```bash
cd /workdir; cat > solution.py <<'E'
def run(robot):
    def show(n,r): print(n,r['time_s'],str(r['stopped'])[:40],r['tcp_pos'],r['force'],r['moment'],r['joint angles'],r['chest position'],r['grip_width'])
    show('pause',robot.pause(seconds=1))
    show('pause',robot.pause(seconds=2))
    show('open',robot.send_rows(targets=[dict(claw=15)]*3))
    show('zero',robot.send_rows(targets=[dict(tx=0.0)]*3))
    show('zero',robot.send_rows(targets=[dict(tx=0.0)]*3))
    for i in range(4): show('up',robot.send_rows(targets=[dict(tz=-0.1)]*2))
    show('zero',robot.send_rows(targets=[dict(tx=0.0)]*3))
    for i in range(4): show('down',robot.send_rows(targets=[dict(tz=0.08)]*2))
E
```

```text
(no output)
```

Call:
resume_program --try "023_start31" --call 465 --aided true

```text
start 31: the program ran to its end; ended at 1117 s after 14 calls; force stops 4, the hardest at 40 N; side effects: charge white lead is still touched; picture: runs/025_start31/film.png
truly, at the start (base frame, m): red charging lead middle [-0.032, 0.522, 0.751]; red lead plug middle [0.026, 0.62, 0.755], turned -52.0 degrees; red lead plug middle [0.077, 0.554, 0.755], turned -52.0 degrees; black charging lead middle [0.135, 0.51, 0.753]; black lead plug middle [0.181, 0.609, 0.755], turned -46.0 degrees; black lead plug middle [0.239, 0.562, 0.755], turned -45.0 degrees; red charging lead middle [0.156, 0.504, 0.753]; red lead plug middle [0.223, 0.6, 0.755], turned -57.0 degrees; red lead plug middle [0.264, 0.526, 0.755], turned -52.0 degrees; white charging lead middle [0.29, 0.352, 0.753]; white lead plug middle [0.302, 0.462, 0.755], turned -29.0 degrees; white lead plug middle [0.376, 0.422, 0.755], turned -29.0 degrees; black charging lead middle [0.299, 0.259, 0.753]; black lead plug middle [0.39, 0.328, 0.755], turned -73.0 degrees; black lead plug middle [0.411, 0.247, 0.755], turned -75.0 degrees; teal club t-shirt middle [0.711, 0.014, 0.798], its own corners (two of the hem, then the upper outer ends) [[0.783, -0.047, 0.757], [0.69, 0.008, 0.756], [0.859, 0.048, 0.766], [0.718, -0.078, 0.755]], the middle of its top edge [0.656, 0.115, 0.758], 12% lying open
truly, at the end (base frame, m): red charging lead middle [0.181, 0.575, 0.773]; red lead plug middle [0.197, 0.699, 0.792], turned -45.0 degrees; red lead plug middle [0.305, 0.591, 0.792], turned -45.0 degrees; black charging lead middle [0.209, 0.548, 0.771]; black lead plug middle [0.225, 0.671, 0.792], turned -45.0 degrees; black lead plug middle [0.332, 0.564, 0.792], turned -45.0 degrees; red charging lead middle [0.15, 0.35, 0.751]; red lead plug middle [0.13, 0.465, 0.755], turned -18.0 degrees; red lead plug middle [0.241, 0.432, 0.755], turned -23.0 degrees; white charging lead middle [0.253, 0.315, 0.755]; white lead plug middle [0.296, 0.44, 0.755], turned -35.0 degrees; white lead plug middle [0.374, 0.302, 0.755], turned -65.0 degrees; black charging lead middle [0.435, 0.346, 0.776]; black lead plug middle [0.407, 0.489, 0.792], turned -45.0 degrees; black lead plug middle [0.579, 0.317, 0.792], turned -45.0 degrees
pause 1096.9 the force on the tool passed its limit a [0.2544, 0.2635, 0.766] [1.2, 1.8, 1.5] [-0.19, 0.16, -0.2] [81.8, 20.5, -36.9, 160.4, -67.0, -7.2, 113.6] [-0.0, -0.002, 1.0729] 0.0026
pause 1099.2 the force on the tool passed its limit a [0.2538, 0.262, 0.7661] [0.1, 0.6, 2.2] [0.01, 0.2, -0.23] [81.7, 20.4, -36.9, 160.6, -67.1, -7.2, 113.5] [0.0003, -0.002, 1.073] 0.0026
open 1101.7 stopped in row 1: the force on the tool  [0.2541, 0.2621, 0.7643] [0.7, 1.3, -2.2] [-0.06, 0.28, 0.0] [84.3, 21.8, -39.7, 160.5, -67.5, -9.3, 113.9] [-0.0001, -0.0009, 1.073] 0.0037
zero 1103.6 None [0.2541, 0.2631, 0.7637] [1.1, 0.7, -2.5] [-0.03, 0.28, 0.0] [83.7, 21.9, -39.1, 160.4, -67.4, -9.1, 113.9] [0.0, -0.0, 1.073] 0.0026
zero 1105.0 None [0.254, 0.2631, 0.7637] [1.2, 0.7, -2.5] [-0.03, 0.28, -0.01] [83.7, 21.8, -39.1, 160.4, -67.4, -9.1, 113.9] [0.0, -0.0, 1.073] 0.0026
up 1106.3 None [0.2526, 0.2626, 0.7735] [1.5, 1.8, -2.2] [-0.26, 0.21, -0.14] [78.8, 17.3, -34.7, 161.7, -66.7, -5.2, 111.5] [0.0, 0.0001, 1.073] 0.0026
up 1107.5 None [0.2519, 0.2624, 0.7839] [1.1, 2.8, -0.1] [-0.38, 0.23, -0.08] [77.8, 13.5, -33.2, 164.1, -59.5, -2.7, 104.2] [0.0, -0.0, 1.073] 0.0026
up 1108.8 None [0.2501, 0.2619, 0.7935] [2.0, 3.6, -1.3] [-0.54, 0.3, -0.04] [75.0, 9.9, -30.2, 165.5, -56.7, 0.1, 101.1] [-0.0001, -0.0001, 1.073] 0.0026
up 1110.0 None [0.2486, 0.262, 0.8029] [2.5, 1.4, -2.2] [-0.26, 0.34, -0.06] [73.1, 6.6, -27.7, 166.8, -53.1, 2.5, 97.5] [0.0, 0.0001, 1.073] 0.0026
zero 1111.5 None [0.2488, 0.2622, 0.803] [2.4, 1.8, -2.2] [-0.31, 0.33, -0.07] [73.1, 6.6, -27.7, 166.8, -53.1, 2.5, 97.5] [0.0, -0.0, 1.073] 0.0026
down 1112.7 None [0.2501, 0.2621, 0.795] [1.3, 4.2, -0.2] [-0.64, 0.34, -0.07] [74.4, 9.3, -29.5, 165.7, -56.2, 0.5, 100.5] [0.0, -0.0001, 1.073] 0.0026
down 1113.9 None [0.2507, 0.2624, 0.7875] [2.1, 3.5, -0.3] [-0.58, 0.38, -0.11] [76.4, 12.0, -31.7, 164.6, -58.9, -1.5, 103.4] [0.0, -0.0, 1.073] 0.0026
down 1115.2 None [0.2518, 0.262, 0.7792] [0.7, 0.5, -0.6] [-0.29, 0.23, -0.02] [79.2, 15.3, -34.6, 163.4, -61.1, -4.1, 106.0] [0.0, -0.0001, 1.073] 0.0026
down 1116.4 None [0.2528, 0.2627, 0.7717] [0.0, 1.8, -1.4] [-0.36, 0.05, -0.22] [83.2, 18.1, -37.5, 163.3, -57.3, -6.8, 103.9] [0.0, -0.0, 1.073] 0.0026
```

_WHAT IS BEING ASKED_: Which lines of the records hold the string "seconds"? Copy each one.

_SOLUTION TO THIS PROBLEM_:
    show('pause',robot.pause(seconds=1))
    show('pause',robot.pause(seconds=2))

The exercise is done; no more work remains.